4. What are the main medical applications of atropine?
Atropine has several crucial medical applications due to its ability to inhibit parasympathetic activity. Key uses include:
- Treating Bradycardia: It is used to increase a dangerously slow heart rate by blocking the vagus nerve's effect on the heart.
- Antidote for Poisoning: It serves as a vital antidote for poisoning caused by organophosphate nerve agents, pesticides, and certain types of mushrooms.
- Ophthalmology: In the form of eye drops, it is used to dilate the pupils (mydriasis) to allow for thorough examination of the retina and other internal eye structures.
- Preoperative Medication: It is administered before surgery to reduce secretions like saliva and mucus, lowering the risk of aspiration during anaesthesia.
5. What are the common side effects associated with atropine?

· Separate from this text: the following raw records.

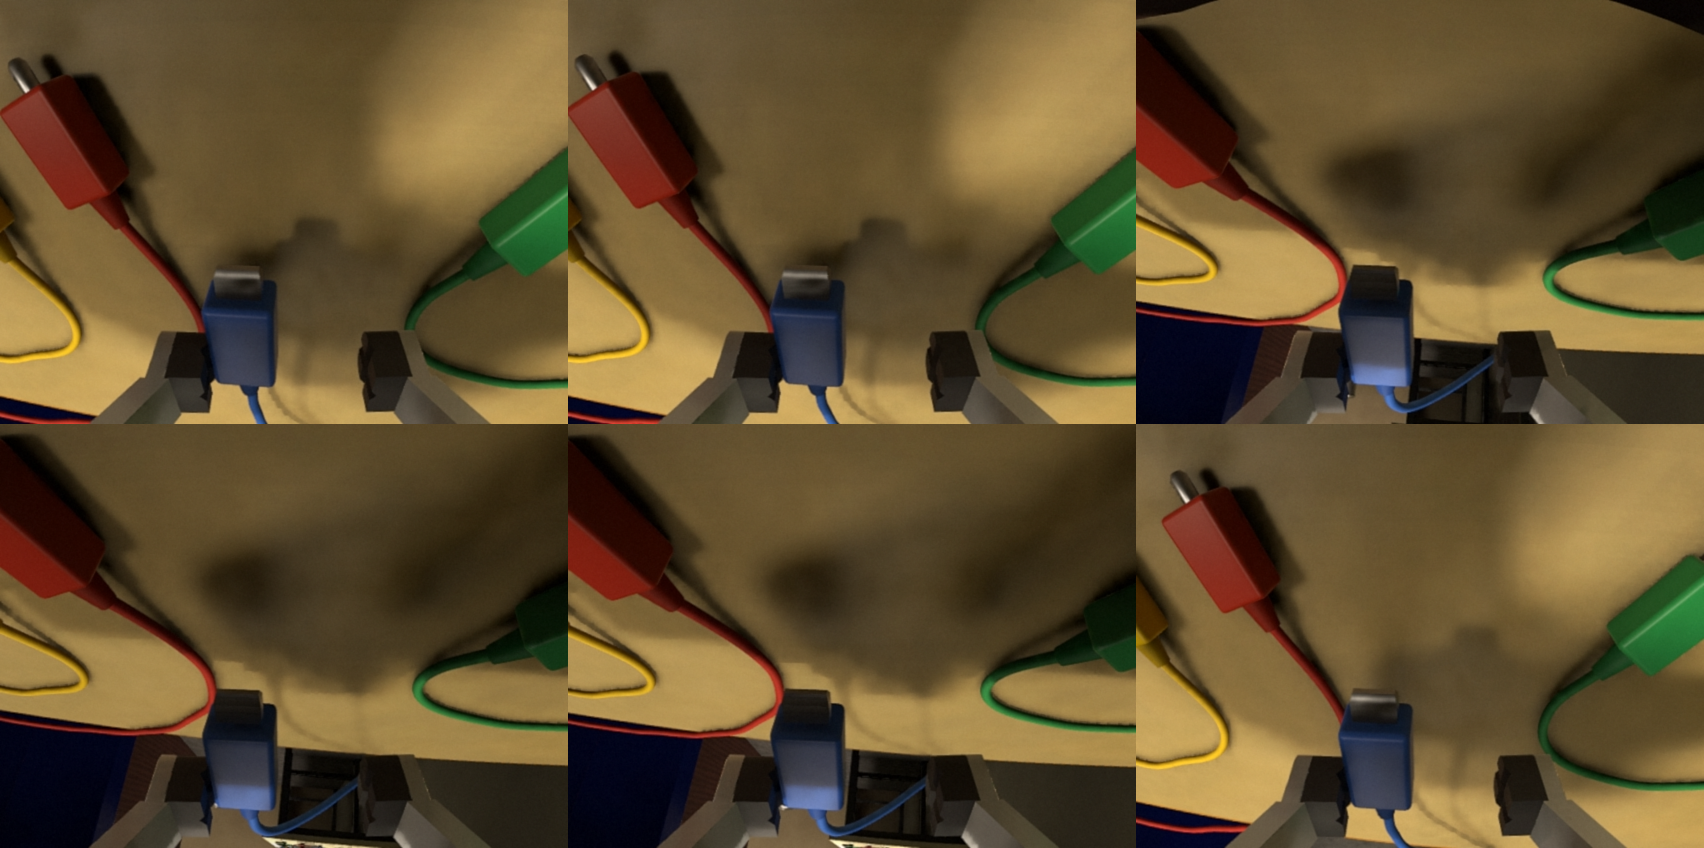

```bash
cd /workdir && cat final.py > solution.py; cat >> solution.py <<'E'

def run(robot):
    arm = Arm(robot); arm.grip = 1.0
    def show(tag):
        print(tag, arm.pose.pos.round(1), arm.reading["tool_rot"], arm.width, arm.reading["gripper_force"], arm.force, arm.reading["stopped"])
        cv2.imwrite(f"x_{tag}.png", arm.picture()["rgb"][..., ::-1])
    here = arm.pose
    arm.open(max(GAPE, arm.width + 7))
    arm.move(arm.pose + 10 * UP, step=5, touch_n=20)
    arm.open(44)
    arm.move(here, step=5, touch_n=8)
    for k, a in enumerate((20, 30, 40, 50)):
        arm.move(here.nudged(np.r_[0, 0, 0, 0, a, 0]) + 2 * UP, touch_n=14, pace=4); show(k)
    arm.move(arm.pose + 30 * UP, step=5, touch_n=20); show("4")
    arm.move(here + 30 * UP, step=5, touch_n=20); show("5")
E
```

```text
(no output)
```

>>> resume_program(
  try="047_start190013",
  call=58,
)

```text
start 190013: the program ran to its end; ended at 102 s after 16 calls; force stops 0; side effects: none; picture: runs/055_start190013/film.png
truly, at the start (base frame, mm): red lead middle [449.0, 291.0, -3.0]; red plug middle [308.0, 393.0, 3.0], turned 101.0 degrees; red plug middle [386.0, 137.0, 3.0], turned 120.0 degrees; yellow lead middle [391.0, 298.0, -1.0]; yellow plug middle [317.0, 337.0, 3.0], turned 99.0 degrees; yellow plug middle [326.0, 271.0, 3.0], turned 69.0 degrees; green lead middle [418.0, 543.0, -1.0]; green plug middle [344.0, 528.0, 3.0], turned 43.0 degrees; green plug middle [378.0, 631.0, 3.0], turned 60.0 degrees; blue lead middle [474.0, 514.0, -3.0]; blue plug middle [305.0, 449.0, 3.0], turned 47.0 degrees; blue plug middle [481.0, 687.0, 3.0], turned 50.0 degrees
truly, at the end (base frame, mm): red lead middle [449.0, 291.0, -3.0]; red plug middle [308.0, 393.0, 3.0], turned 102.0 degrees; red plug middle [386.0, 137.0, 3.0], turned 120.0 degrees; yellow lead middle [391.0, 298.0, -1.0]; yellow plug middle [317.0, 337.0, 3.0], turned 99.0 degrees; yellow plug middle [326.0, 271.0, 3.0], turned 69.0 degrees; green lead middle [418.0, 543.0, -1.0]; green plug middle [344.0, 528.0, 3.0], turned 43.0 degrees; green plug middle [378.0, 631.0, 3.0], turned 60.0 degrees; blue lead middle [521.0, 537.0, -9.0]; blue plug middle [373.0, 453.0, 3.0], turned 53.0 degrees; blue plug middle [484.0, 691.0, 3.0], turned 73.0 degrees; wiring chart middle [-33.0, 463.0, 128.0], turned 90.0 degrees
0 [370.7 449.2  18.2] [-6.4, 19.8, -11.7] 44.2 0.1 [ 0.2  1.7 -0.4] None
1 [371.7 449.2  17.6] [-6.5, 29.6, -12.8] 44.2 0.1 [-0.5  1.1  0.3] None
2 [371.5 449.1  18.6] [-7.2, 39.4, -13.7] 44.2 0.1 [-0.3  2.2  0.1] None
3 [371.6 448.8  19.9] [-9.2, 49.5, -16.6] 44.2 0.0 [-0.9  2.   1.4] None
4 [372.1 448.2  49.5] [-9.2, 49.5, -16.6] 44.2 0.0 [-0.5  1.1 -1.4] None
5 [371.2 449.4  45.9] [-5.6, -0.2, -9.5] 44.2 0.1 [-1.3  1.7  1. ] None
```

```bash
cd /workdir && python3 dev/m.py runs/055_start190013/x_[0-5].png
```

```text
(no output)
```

The side effects of atropine are a direct extension of its anticholinergic action. By suppressing the parasympathetic nervous system, it can cause:
- Dry mouth and throat
- Blurred vision and sensitivity to light
- An increased heart rate (tachycardia)
- Difficulty in urination
- Reduced sweating, which may lead to an increase in body temperature
6. Why is atropine's racemic nature significant for its function?
Atropine is a racemic mixture, containing both d-hyoscyamine and l-hyoscyamine isomers. This is highly significant because the biological activity is almost exclusively due to one isomer: l-hyoscyamine. This is the isomer that binds strongly to muscarinic receptors to produce the drug's effects. The d-hyoscyamine isomer is largely inactive. The chemical extraction and purification process often cause the natural l-form to partially convert to the d-form, resulting in the racemic mixture known as atropine.
7. How does atropine work as an antidote for organophosphate poisoning?
In organophosphate poisoning, a vital enzyme (acetylcholinesterase) is blocked, leading to a massive, toxic accumulation of the neurotransmitter acetylcholine. This causes overstimulation of muscarinic receptors. Atropine works as an antidote not by fixing the enzyme, but by acting as a shield. It competitively blocks the overstimulated muscarinic receptors, protecting organs like the heart, lungs, and glands from the acetylcholine excess and allowing the body's vital functions to stabilise.
8. From a chemistry standpoint, why is atropine administered as atropine sulphate?
Atropine is an alkaloid, which is a basic compound. Its free base form has low water solubility. To make it suitable for medical injections, it is reacted with sulphuric acid to form atropine sulphate. This salt form is highly soluble in water, allowing for the preparation of stable aqueous solutions for intravenous (IV) or intramuscular (IM) use. This enhanced solubility and stability are critical for its use in emergency medicine.
9. How can atropine be used to explain the difference between a pharmacological agonist and an antagonist?
An agonist is a substance that binds to a receptor and activates it, producing a response. The body's own acetylcholine is the natural agonist for muscarinic receptors. An antagonist binds to the same receptor but does not activate it; instead, it blocks the agonist from binding. Atropine is a perfect example of a competitive antagonist. It occupies the muscarinic receptor site, thereby preventing acetylcholine from binding and blocking its normal physiological actions.